The title is perplexing. Is it about being in the prime of your life? Or is it about getting ready to start anew? Maybe it’s about math. No wait that’s Proof. Actually Prime tackles both themes of starting anew and being at your peak. For Manhattanite Rafi (Uma Thurman) a 37-year-old photographer reeling from a recent divorce that means finding a new love with David (Bryan Greenberg) a 23-year-old Jewish artist. Rafi's therapist (Meryl Streep) is thrilled for her patient--until of course she finds out it’s her own son Rafi has fallen for. You see not only is Rafi 14 years older than David and wants different things from life she also is not Jewish--a big no-no in David’s family.
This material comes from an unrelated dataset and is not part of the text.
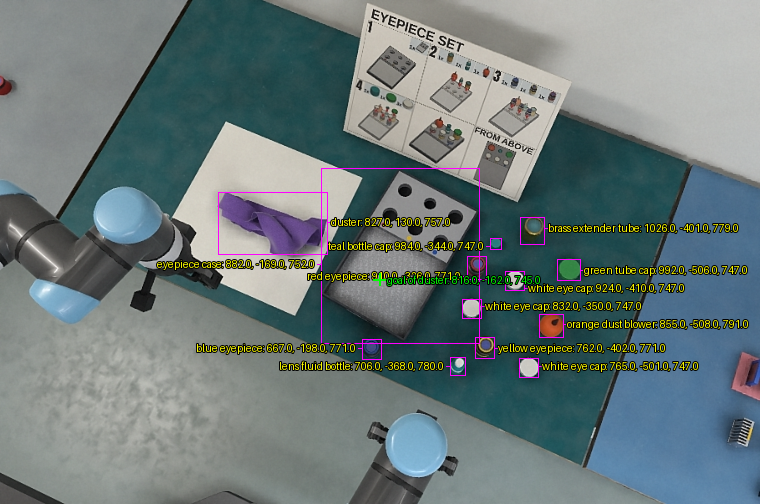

It doesn’t seem likely this charmed couple can overcome such vast obstacles.

Outside director Quentin Tarantino’s realm Thurman’s performances have been spotty at best. But in Prime she proves her mettle--and finally gets to play a real girl instead of an butt-kickin’ assassin out to Kill Bill. The actress has never looked more luminous and she gives an emotionally layered performance as the divorcée just looking for a meaningful relationship. Greenberg (TV’s One Tree Hill) also holds his own as the terribly sweet and eager David who can’t help himself. Together the two keep it real and sexy. Streep unfortunately weighs things down. Comedies have never been the Oscar winner’s forte and her Jewish mother is way too over the top. She never really seems to connect with anyone.

It’s intriguing that the guy who wrote and directed the testosterone-driven Boiler Room a poor man’s Wall Street can turn around and make a fairly convincing movie about a May-December romance. Apparently writer/director Ben Younger had the idea for Prime mulling around in his brain for eight years giving him plenty of time to flesh out real characters. He also surprisingly manages to escape the romantic pitfalls--no pat ending here. The problem is Younger likes to hear himself talk. The film tends to run on--in serious intonations no less--especially with the scenario involving the disapproving Jewish mother. There is enough conflict between Rafi and David with the age difference alone don’t you think? Just ask Demi and Ashton.